Thursday, December 28, 2017

What I Read Last Week

I don't really want to think much about the past week. It was fun, but there was lots of driving, reading, and trying to figure out how best to show love to my family while simultaneously wanting to just be left alone for two hours to play fetch with the dog.
 Another Brooklyn by Jacqueline Woodson - I read another book by Woodson, The House You Pass on the Way, for the Book Riot Challenge, and I felt like I could really like Woodson, but these books are just too short for me to really love them. The writing is great and I like that LGB teenagers have something to read with them in mind as an audience, but just as things get going, the book ends.  I don't know. Good, but disappointing in the end.
Artemis by Andy Weir - Weir's follow-up novel to The Martian, which I loved so much I can hardly stand to talk about it, is not nearly as successful, I think. The fact that there was no waiting at the library for the book probably told me all I needed to know, but there you have it. The book is the story of a woman, Jazz Bashara, who lives in the only city on the moon and makes her living as a smuggler as she tries to redeem her mistakes from the past.  Antics ensue. Why Weir decided to take on a female protagonist is absolutely beyond me.  The character is definitely written from a male perspective (a twelve year old male perspective, even) with references to porn and sex everywhere. 

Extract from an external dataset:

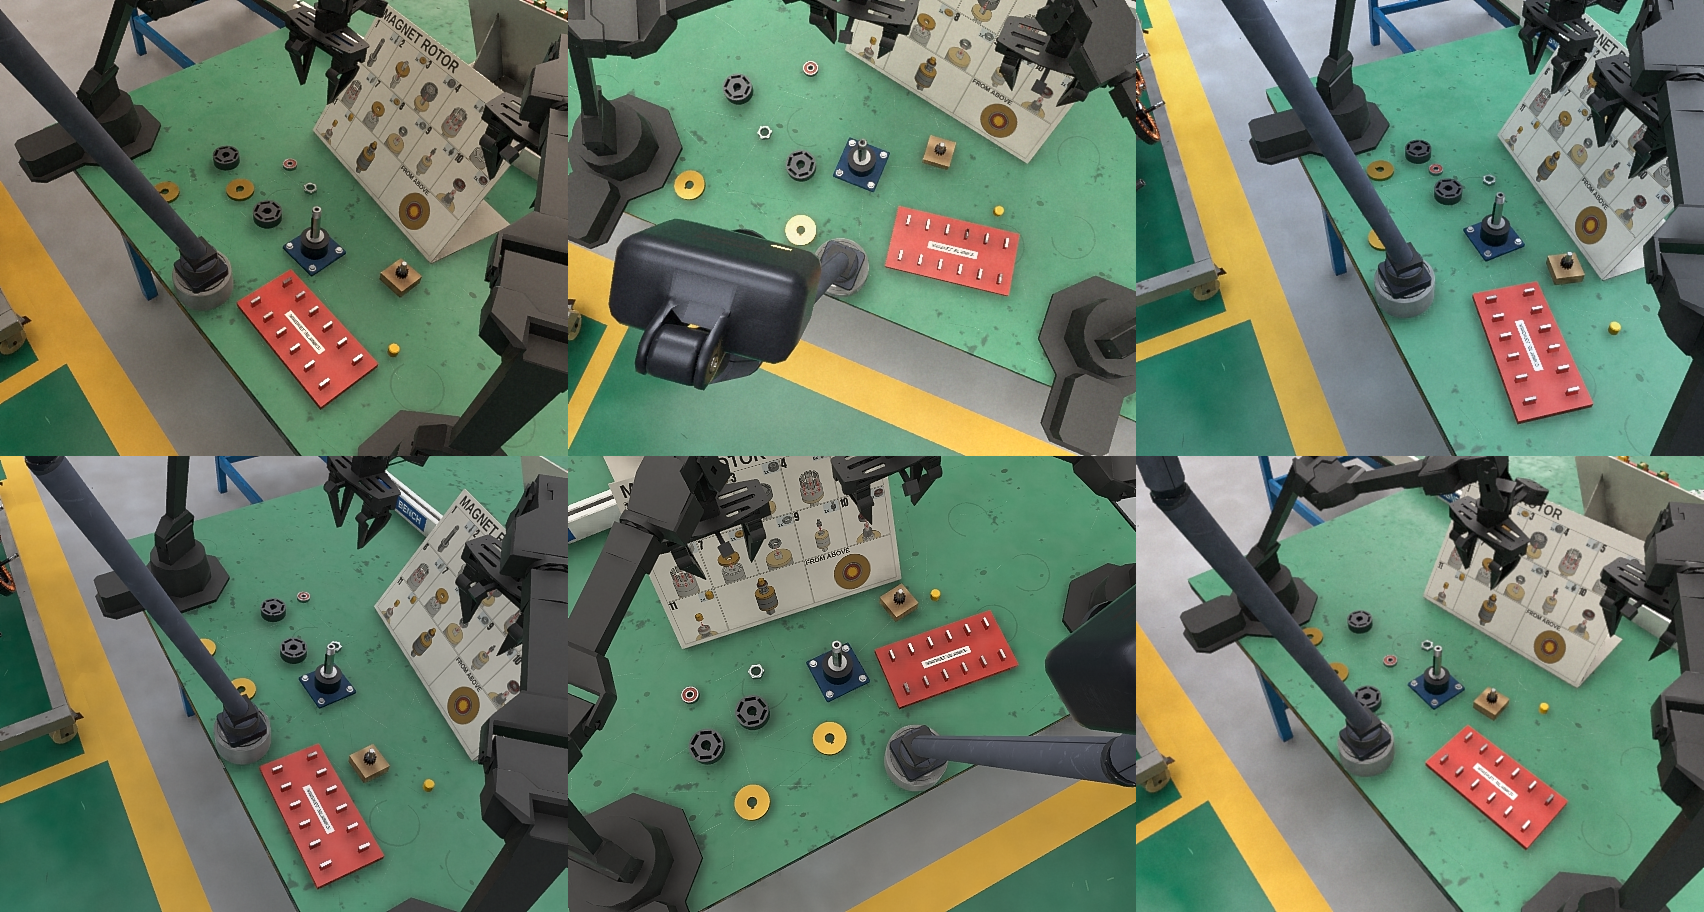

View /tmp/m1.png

The science and techno-babble in The Martian was interesting, if sometimes over my head, but it was always super clear what the point was.  There's so much talk of welding here that I would just about have done anything to get away from it, especially since it was never clear why I was supposed to care about Jazz's ability to weld or why this was an important element of the overarching plot. 

So skip this one and reread The Martian.
The Lying Game by Ruth Ware -  Goodreads is harsh on this book, giving it a 3.54 star rating as I type this).  I didn't think this was great literature or anything like that, but it was sort of a fun ramble through the British seaside.  The setting and tone were amazing and I instantly had a knot in my stomach from the very first paragraph. It was dark and forbidding and I was all about that on a cold, snowy evening in December.

Yes, I found the main narrator to be super annoying (I get it - you're a mom and the best mom and the mommiest mom who ever breastfed her baby in every public place because you're a super mom mom mom), but you know what? That didn't seem unreal to me.  I KNOW women just like that woman.  I do sometimes get upset by the rise in anti-hero protagonists that are over-saturating popular culture at this time, but this isn't an anti-heroine. She's such a self-centered new mother with a dark past and that's not something that doesn't exist.

So I recommend this book. Don't be scared off by the Goodreads reviews.